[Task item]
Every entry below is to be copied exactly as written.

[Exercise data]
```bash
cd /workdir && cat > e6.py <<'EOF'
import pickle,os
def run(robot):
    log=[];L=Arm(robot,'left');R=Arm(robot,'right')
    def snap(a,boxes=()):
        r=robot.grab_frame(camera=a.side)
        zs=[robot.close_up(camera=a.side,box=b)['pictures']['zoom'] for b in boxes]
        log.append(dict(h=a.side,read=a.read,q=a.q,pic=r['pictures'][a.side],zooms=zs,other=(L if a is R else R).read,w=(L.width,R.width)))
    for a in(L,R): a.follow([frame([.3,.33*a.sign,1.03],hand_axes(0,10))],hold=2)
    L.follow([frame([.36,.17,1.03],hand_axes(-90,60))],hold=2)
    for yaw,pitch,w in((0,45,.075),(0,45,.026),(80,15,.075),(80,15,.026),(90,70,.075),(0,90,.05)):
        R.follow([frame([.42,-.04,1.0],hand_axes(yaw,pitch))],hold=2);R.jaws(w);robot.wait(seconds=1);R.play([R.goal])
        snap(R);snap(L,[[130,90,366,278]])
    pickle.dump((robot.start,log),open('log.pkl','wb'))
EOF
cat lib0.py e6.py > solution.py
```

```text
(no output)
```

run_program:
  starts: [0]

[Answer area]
```bash
cd /workdir && cat > e6.py <<'EOF'
import pickle,os
def run(robot):
    log=[];L=Arm(robot,'left');R=Arm(robot,'right')
    def snap(a,boxes=()):
        r=robot.grab_frame(camera=a.side)
        zs=[robot.close_up(camera=a.side,box=b)['pictures']['zoom'] for b in boxes]
        log.append(dict(h=a.side,read=a.read,q=a.q,pic=r['pictures'][a.side],zooms=zs,other=(L if a is R else R).read,w=(L.width,R.width)))
    for a in(L,R): a.follow([frame([.3,.33*a.sign,1.03],hand_axes(0,10))],hold=2)
    L.follow([frame([.36,.17,1.03],hand_axes(-90,60))],hold=2)
    for yaw,pitch,w in((0,45,.075),(0,45,.026),(80,15,.075),(80,15,.026),(90,70,.075),(0,90,.05)):
        R.follow([frame([.42,-.04,1.0],hand_axes(yaw,pitch))],hold=2);R.jaws(w);robot.wait(seconds=1);R.play([R.goal])
        snap(R);snap(L,[[130,90,366,278]])
    pickle.dump((robot.start,log),open('log.pkl','wb'))
EOF
cat lib0.py e6.py > solution.py
```

```text
(no output)
```

run_program:
  starts: [0]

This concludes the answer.